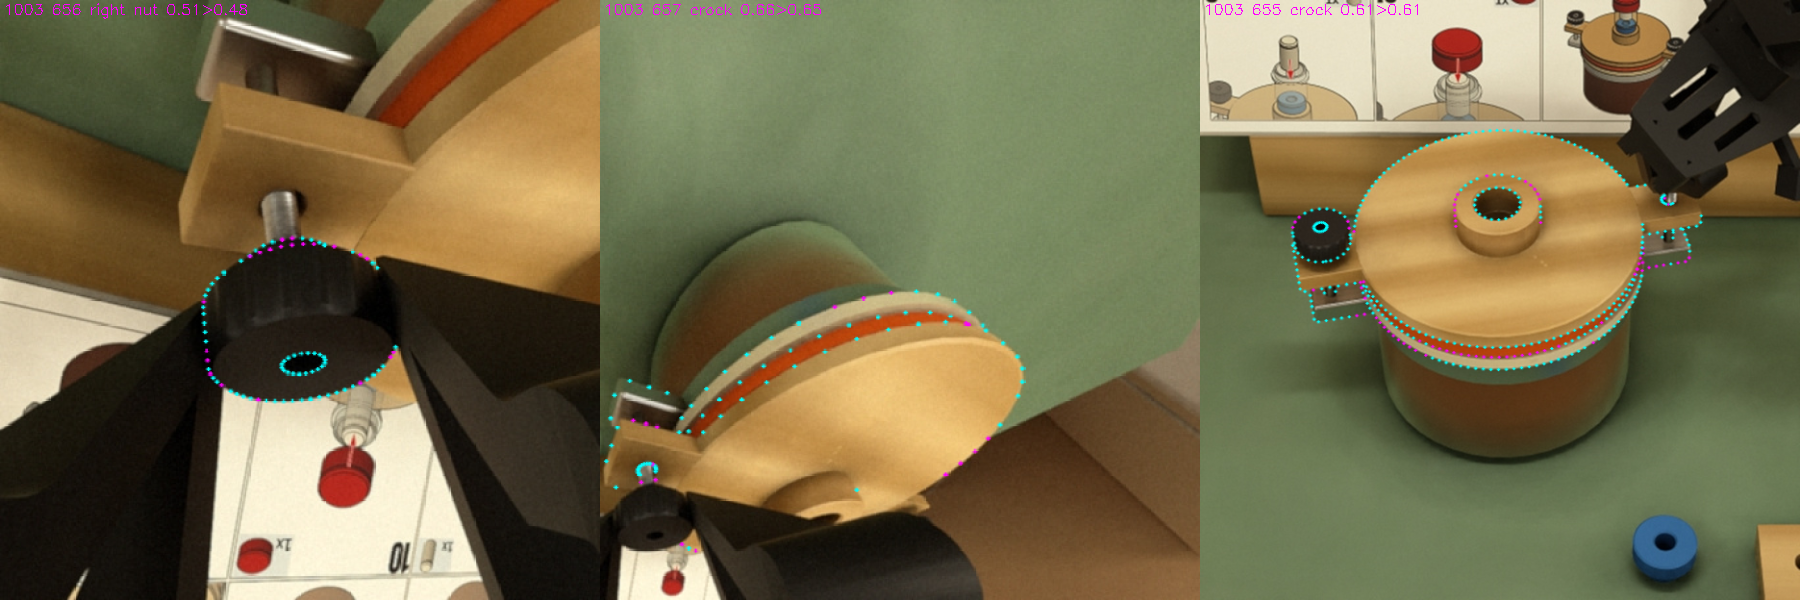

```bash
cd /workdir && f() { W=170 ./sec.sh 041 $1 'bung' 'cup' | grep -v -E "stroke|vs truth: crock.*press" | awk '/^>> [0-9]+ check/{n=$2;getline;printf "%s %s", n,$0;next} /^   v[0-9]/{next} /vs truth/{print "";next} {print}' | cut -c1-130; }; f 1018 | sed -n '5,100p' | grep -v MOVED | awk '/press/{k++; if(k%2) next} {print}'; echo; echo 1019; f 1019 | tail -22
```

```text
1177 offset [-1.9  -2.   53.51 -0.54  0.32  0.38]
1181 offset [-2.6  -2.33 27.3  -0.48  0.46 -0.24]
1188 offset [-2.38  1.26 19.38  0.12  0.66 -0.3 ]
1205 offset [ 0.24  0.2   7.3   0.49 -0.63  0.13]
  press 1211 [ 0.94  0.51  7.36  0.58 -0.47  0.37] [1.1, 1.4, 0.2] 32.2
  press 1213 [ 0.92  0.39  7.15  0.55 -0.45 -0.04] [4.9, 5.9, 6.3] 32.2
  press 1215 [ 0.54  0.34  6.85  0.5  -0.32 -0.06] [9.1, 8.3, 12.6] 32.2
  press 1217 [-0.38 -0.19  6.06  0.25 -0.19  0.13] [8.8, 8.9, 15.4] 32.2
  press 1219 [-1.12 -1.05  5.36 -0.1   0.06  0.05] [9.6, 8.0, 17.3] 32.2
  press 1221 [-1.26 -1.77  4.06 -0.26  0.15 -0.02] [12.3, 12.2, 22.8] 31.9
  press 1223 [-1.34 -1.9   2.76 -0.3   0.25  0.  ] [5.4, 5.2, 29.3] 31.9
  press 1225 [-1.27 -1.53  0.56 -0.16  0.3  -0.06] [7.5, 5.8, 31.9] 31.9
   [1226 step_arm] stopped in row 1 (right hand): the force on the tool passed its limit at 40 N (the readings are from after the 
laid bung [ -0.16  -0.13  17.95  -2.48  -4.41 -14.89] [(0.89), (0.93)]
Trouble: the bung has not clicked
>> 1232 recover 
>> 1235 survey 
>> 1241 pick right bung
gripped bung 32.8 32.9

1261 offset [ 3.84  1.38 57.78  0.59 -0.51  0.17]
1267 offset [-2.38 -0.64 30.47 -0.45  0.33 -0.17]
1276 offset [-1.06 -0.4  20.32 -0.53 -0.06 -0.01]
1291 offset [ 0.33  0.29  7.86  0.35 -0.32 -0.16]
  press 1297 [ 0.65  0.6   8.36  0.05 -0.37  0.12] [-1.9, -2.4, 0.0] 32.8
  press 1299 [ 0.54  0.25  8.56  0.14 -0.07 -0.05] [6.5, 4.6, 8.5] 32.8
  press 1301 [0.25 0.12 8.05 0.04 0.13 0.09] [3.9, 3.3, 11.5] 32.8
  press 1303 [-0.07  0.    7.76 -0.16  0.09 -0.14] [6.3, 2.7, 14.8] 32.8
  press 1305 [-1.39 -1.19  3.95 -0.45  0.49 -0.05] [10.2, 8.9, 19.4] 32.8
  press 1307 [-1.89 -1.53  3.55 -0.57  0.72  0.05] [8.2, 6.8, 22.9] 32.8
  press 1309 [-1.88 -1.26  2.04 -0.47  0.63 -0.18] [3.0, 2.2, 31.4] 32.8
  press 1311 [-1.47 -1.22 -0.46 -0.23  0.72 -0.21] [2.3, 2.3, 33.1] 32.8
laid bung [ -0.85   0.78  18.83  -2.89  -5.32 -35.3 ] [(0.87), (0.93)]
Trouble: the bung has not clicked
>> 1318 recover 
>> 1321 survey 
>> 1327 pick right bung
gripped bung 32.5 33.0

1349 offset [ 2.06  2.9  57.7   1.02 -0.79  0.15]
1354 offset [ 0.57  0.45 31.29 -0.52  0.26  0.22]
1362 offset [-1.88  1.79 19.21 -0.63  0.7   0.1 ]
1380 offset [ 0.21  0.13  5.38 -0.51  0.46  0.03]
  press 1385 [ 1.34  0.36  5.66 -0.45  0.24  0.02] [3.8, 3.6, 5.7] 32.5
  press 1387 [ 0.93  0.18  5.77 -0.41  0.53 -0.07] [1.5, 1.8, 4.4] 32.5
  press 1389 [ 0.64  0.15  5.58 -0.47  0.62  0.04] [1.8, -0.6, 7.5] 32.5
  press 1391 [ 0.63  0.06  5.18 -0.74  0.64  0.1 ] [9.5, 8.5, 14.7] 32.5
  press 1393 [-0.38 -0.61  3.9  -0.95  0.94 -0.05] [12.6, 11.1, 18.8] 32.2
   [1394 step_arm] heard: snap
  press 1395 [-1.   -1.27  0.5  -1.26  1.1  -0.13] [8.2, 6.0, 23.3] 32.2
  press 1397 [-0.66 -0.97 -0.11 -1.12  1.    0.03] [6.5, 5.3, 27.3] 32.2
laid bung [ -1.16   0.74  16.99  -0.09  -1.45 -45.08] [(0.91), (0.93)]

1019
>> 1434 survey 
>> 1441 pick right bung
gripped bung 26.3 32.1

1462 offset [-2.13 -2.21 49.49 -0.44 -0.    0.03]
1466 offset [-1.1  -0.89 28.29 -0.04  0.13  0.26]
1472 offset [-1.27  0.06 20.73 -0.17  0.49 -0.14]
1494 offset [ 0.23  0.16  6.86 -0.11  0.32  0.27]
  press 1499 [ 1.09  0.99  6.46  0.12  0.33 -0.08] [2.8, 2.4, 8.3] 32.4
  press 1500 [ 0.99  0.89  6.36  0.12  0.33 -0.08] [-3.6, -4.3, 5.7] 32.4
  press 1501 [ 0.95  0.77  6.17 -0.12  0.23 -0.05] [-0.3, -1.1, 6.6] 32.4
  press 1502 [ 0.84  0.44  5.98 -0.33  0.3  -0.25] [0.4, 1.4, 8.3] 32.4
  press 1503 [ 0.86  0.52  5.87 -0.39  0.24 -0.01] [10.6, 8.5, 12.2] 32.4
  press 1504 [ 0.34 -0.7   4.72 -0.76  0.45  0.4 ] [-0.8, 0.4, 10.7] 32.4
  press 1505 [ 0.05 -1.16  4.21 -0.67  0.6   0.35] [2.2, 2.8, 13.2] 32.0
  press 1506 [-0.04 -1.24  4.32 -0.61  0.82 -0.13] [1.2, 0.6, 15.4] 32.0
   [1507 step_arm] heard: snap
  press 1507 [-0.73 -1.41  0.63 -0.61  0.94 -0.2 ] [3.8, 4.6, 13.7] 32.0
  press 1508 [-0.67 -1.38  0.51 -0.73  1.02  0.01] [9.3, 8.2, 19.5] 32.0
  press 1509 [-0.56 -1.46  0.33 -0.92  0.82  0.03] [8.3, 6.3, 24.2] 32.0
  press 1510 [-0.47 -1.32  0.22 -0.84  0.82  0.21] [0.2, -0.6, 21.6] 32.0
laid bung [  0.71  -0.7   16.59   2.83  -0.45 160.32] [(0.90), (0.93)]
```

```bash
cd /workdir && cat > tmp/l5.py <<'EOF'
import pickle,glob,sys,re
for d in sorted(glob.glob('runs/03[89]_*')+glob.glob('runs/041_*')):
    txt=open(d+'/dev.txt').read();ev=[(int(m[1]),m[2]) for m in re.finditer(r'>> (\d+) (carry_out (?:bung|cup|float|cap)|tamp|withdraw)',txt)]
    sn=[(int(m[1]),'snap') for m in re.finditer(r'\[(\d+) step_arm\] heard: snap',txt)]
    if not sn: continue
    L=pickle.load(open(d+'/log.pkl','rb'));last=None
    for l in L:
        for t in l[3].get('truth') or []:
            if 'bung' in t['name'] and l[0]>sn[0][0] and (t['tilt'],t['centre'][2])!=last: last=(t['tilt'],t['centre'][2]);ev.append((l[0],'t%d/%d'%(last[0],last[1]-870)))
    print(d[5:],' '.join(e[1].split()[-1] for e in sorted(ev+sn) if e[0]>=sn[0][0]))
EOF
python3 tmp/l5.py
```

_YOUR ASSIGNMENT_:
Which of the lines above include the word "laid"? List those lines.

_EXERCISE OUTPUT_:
laid bung [ -0.16  -0.13  17.95  -2.48  -4.41 -14.89] [(0.89), (0.93)]
laid bung [ -0.85   0.78  18.83  -2.89  -5.32 -35.3 ] [(0.87), (0.93)]
laid bung [ -1.16   0.74  16.99  -0.09  -1.45 -45.08] [(0.91), (0.93)]
laid bung [  0.71  -0.7   16.59   2.83  -0.45 160.32] [(0.90), (0.93)]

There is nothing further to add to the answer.